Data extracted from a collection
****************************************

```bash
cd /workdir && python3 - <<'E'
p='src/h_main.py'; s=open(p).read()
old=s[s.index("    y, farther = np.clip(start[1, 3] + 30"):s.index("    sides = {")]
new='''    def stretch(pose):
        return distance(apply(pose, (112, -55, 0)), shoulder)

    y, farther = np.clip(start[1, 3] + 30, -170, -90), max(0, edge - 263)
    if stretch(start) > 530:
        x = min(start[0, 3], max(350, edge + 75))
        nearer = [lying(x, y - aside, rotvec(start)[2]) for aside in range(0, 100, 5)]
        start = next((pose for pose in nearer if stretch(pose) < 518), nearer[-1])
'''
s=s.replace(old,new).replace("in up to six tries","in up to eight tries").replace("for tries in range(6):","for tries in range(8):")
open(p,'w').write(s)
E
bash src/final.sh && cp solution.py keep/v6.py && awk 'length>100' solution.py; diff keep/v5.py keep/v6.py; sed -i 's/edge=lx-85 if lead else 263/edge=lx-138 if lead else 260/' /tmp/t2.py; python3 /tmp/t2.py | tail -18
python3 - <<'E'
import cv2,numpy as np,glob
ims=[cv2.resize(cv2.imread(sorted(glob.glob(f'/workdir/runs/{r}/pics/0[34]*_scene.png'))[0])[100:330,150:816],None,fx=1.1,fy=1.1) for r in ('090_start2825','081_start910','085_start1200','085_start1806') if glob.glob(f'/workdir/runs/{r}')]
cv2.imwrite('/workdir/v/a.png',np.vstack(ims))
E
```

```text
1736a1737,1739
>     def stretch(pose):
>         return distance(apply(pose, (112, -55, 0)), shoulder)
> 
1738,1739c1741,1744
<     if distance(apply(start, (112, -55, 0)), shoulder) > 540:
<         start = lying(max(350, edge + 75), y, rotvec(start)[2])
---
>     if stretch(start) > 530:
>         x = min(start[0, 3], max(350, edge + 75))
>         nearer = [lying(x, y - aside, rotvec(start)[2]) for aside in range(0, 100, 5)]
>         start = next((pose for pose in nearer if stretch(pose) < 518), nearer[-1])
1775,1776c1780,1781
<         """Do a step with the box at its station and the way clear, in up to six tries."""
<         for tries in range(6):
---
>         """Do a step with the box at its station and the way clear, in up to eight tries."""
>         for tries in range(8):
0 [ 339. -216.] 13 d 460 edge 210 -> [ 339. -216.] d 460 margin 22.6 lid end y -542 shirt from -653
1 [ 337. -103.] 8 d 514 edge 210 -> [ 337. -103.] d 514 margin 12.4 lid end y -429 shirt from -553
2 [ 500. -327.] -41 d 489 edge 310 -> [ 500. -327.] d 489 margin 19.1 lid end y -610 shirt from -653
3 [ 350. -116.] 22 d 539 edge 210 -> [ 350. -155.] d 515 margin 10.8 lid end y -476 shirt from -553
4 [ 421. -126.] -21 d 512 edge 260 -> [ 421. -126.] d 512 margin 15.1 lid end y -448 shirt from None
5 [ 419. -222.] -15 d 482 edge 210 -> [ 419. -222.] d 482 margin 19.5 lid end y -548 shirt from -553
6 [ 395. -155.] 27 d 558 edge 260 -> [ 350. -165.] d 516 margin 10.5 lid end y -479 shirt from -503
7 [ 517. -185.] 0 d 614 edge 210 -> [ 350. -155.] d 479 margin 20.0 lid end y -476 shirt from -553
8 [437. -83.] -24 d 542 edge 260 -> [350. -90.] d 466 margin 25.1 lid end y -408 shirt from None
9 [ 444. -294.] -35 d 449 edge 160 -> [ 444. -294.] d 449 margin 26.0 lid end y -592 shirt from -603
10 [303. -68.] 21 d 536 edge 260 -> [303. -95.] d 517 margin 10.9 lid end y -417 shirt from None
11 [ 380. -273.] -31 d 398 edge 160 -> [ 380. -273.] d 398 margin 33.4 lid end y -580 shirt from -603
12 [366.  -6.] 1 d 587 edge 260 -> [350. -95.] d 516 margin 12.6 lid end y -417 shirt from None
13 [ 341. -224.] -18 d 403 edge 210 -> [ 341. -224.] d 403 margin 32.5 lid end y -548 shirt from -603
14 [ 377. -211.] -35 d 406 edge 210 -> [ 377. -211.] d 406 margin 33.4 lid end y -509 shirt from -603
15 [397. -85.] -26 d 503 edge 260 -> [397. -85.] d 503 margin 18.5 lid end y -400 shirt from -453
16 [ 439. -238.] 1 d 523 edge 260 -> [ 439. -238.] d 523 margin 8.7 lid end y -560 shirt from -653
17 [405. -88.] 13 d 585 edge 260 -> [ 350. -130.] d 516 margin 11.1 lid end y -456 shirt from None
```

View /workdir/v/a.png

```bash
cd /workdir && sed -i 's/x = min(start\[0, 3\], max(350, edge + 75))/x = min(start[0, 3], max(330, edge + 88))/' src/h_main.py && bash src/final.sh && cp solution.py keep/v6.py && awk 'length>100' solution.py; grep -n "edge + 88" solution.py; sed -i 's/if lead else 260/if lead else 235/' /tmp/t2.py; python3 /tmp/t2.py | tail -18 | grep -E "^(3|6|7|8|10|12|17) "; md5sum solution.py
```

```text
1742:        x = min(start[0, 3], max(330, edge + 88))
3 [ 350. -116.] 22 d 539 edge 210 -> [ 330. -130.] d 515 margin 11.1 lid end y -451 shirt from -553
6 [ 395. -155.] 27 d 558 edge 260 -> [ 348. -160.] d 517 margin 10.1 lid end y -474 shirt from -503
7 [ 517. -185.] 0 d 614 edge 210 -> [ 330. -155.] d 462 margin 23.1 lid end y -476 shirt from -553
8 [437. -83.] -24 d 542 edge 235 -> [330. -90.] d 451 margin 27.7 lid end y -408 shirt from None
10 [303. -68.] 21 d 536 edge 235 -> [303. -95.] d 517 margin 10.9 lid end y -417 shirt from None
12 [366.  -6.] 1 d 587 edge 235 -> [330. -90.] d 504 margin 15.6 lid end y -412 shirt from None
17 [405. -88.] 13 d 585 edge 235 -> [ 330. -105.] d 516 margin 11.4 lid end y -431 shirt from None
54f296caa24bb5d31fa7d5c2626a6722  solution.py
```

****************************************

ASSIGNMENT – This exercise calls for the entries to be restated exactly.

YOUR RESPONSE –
```bash
cd /workdir && python3 - <<'E'
p='src/h_main.py'; s=open(p).read()
old=s[s.index("    y, farther = np.clip(start[1, 3] + 30"):s.index("    sides = {")]
new='''    def stretch(pose):
        return distance(apply(pose, (112, -55, 0)), shoulder)

    y, farther = np.clip(start[1, 3] + 30, -170, -90), max(0, edge - 263)
    if stretch(start) > 530:
        x = min(start[0, 3], max(350, edge + 75))
        nearer = [lying(x, y - aside, rotvec(start)[2]) for aside in range(0, 100, 5)]
        start = next((pose for pose in nearer if stretch(pose) < 518), nearer[-1])
'''
s=s.replace(old,new).replace("in up to six tries","in up to eight tries").replace("for tries in range(6):","for tries in range(8):")
open(p,'w').write(s)
E
bash src/final.sh && cp solution.py keep/v6.py && awk 'length>100' solution.py; diff keep/v5.py keep/v6.py; sed -i 's/edge=lx-85 if lead else 263/edge=lx-138 if lead else 260/' /tmp/t2.py; python3 /tmp/t2.py | tail -18
python3 - <<'E'
import cv2,numpy as np,glob
ims=[cv2.resize(cv2.imread(sorted(glob.glob(f'/workdir/runs/{r}/pics/0[34]*_scene.png'))[0])[100:330,150:816],None,fx=1.1,fy=1.1) for r in ('090_start2825','081_start910','085_start1200','085_start1806') if glob.glob(f'/workdir/runs/{r}')]
cv2.imwrite('/workdir/v/a.png',np.vstack(ims))
E
```

```text
1736a1737,1739
>     def stretch(pose):
>         return distance(apply(pose, (112, -55, 0)), shoulder)
> 
1738,1739c1741,1744
<     if distance(apply(start, (112, -55, 0)), shoulder) > 540:
<         start = lying(max(350, edge + 75), y, rotvec(start)[2])
---
>     if stretch(start) > 530:
>         x = min(start[0, 3], max(350, edge + 75))
>         nearer = [lying(x, y - aside, rotvec(start)[2]) for aside in range(0, 100, 5)]
>         start = next((pose for pose in nearer if stretch(pose) < 518), nearer[-1])
1775,1776c1780,1781
<         """Do a step with the box at its station and the way clear, in up to six tries."""
<         for tries in range(6):
---
>         """Do a step with the box at its station and the way clear, in up to eight tries."""
>         for tries in range(8):
0 [ 339. -216.] 13 d 460 edge 210 -> [ 339. -216.] d 460 margin 22.6 lid end y -542 shirt from -653
1 [ 337. -103.] 8 d 514 edge 210 -> [ 337. -103.] d 514 margin 12.4 lid end y -429 shirt from -553
2 [ 500. -327.] -41 d 489 edge 310 -> [ 500. -327.] d 489 margin 19.1 lid end y -610 shirt from -653
3 [ 350. -116.] 22 d 539 edge 210 -> [ 350. -155.] d 515 margin 10.8 lid end y -476 shirt from -553
4 [ 421. -126.] -21 d 512 edge 260 -> [ 421. -126.] d 512 margin 15.1 lid end y -448 shirt from None
5 [ 419. -222.] -15 d 482 edge 210 -> [ 419. -222.] d 482 margin 19.5 lid end y -548 shirt from -553
6 [ 395. -155.] 27 d 558 edge 260 -> [ 350. -165.] d 516 margin 10.5 lid end y -479 shirt from -503
7 [ 517. -185.] 0 d 614 edge 210 -> [ 350. -155.] d 479 margin 20.0 lid end y -476 shirt from -553
8 [437. -83.] -24 d 542 edge 260 -> [350. -90.] d 466 margin 25.1 lid end y -408 shirt from None
9 [ 444. -294.] -35 d 449 edge 160 -> [ 444. -294.] d 449 margin 26.0 lid end y -592 shirt from -603
10 [303. -68.] 21 d 536 edge 260 -> [303. -95.] d 517 margin 10.9 lid end y -417 shirt from None
11 [ 380. -273.] -31 d 398 edge 160 -> [ 380. -273.] d 398 margin 33.4 lid end y -580 shirt from -603
12 [366.  -6.] 1 d 587 edge 260 -> [350. -95.] d 516 margin 12.6 lid end y -417 shirt from None
13 [ 341. -224.] -18 d 403 edge 210 -> [ 341. -224.] d 403 margin 32.5 lid end y -548 shirt from -603
14 [ 377. -211.] -35 d 406 edge 210 -> [ 377. -211.] d 406 margin 33.4 lid end y -509 shirt from -603
15 [397. -85.] -26 d 503 edge 260 -> [397. -85.] d 503 margin 18.5 lid end y -400 shirt from -453
16 [ 439. -238.] 1 d 523 edge 260 -> [ 439. -238.] d 523 margin 8.7 lid end y -560 shirt from -653
17 [405. -88.] 13 d 585 edge 260 -> [ 350. -130.] d 516 margin 11.1 lid end y -456 shirt from None
```

View /workdir/v/a.png

```bash
cd /workdir && sed -i 's/x = min(start\[0, 3\], max(350, edge + 75))/x = min(start[0, 3], max(330, edge + 88))/' src/h_main.py && bash src/final.sh && cp solution.py keep/v6.py && awk 'length>100' solution.py; grep -n "edge + 88" solution.py; sed -i 's/if lead else 260/if lead else 235/' /tmp/t2.py; python3 /tmp/t2.py | tail -18 | grep -E "^(3|6|7|8|10|12|17) "; md5sum solution.py
```

```text
1742:        x = min(start[0, 3], max(330, edge + 88))
3 [ 350. -116.] 22 d 539 edge 210 -> [ 330. -130.] d 515 margin 11.1 lid end y -451 shirt from -553
6 [ 395. -155.] 27 d 558 edge 260 -> [ 348. -160.] d 517 margin 10.1 lid end y -474 shirt from -503
7 [ 517. -185.] 0 d 614 edge 210 -> [ 330. -155.] d 462 margin 23.1 lid end y -476 shirt from -553
8 [437. -83.] -24 d 542 edge 235 -> [330. -90.] d 451 margin 27.7 lid end y -408 shirt from None
10 [303. -68.] 21 d 536 edge 235 -> [303. -95.] d 517 margin 10.9 lid end y -417 shirt from None
12 [366.  -6.] 1 d 587 edge 235 -> [330. -90.] d 504 margin 15.6 lid end y -412 shirt from None
17 [405. -88.] 13 d 585 edge 235 -> [ 330. -105.] d 516 margin 11.4 lid end y -431 shirt from None
54f296caa24bb5d31fa7d5c2626a6722  solution.py
```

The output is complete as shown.